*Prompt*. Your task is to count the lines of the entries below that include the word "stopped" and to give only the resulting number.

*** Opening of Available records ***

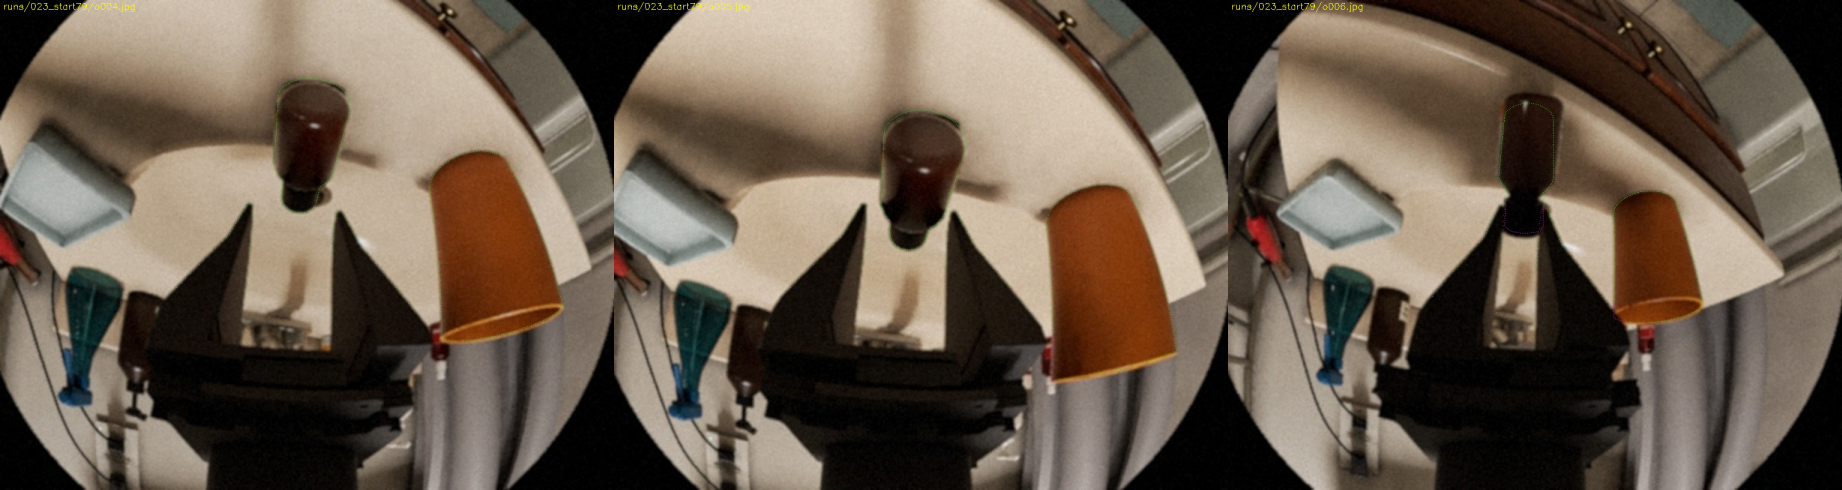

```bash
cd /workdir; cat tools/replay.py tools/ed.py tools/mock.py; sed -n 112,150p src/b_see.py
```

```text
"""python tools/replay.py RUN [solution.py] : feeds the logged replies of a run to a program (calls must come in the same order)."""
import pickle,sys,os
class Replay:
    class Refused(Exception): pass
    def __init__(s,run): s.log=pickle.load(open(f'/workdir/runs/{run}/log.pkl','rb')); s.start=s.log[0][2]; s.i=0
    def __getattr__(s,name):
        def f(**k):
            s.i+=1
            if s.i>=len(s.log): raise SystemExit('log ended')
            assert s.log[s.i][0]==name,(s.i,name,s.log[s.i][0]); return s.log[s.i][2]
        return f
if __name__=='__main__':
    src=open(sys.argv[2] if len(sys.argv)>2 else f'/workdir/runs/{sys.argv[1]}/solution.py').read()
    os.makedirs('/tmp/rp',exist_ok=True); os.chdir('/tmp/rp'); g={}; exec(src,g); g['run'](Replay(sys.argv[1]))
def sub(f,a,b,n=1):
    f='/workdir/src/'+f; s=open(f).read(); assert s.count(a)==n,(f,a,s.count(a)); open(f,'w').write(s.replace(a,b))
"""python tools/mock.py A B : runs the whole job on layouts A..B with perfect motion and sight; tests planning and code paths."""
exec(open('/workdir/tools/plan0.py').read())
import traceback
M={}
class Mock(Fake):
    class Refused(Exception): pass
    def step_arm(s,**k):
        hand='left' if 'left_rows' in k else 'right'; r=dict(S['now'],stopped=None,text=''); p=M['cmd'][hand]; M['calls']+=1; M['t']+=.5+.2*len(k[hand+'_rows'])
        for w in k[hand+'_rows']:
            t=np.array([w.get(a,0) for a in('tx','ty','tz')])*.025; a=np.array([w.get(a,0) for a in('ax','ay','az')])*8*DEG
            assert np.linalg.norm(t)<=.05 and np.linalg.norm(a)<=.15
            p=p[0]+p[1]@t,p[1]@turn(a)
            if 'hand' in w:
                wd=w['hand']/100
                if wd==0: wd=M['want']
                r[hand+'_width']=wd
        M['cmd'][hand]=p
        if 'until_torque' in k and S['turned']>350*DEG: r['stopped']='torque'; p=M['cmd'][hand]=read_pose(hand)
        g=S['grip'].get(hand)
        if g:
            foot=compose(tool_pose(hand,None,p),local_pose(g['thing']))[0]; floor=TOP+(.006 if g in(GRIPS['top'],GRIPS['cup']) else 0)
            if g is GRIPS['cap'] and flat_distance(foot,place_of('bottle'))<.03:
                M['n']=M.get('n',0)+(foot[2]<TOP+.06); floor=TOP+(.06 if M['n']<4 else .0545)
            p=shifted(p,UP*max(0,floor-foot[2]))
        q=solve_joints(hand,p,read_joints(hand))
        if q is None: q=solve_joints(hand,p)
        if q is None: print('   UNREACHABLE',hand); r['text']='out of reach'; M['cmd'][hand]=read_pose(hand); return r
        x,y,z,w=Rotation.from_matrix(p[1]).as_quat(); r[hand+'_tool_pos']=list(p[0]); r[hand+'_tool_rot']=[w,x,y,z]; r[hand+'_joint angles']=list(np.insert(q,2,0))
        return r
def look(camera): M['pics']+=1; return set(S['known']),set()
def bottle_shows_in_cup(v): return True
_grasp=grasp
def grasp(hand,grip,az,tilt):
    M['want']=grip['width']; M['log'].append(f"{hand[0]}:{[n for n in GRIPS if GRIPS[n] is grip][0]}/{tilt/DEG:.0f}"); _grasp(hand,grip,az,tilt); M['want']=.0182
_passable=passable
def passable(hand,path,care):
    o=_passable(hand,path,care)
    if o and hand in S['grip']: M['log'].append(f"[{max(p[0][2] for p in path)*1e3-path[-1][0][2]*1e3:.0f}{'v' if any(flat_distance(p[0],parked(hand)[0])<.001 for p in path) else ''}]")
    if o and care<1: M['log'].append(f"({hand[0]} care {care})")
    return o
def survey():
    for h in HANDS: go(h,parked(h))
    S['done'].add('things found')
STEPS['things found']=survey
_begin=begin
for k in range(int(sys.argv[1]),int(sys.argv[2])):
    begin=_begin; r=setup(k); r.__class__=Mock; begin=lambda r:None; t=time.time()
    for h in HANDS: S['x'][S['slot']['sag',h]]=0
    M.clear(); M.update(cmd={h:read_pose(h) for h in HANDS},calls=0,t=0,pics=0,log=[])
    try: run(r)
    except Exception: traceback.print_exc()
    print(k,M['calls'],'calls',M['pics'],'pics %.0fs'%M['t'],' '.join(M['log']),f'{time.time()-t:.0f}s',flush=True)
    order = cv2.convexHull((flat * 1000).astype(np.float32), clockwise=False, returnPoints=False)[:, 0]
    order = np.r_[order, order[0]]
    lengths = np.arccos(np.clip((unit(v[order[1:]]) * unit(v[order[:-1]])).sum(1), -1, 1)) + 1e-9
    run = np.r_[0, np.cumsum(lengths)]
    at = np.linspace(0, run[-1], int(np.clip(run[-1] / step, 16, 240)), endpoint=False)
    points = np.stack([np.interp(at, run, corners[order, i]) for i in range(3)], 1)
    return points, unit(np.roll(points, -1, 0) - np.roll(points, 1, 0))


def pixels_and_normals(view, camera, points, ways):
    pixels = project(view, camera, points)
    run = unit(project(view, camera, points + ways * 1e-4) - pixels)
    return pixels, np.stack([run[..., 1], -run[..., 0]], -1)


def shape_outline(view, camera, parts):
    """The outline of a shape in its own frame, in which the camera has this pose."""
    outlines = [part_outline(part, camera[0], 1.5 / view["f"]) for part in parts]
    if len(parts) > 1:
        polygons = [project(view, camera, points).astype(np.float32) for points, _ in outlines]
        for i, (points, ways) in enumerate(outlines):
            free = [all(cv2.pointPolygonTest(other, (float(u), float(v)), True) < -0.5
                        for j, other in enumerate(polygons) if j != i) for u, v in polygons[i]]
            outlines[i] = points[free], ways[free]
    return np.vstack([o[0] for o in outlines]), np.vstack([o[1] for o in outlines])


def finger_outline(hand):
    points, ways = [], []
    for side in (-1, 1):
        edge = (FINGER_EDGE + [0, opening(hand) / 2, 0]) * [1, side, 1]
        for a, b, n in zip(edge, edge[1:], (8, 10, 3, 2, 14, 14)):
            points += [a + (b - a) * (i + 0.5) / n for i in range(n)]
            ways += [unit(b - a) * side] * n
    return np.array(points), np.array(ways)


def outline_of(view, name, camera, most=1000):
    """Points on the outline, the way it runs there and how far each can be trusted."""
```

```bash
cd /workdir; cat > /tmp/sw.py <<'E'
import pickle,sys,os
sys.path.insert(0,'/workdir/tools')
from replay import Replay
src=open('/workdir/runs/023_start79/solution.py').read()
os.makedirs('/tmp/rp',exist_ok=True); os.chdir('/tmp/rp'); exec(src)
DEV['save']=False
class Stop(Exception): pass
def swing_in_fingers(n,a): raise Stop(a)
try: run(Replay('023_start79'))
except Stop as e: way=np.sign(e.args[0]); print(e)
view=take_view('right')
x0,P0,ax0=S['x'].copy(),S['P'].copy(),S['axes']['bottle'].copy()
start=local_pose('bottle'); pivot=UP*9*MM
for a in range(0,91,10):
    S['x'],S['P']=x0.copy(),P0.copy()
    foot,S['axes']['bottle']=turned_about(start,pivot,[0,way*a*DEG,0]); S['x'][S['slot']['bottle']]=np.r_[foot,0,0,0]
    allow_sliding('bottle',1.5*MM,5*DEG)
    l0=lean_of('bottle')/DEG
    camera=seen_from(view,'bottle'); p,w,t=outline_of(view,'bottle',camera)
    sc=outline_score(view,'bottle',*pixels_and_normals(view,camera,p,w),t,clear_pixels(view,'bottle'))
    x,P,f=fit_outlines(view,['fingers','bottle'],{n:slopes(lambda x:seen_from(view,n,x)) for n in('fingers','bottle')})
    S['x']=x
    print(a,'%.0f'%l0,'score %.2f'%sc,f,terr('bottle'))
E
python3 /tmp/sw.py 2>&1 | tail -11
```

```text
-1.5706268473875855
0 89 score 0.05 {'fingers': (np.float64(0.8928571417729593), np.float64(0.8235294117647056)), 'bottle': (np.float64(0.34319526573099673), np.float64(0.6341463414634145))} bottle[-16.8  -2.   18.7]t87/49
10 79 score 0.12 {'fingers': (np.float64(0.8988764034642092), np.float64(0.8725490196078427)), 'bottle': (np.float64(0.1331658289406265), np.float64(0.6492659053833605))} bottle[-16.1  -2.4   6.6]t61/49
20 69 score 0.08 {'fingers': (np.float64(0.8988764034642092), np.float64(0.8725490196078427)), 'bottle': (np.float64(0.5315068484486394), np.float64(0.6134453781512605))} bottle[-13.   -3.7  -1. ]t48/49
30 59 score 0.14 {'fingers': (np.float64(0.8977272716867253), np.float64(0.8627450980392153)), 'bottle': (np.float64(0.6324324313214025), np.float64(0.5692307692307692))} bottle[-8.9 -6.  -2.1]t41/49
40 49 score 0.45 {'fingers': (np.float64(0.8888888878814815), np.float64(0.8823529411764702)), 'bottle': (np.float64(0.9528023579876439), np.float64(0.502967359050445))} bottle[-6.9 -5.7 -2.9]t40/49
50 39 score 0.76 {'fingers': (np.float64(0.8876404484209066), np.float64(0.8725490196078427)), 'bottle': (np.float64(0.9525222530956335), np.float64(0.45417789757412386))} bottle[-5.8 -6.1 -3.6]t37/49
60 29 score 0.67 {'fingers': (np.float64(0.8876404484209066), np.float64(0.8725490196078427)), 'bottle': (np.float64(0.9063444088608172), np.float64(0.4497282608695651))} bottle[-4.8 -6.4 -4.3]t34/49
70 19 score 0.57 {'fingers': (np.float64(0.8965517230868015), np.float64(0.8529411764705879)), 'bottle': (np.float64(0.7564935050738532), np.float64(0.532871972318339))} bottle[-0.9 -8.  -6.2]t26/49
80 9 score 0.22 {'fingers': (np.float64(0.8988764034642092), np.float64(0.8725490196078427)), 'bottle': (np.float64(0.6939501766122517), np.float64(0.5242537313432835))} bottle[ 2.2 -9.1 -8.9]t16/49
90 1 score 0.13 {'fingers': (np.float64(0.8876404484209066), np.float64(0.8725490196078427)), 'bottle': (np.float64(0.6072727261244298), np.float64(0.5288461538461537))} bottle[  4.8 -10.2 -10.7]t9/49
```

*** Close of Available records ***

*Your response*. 2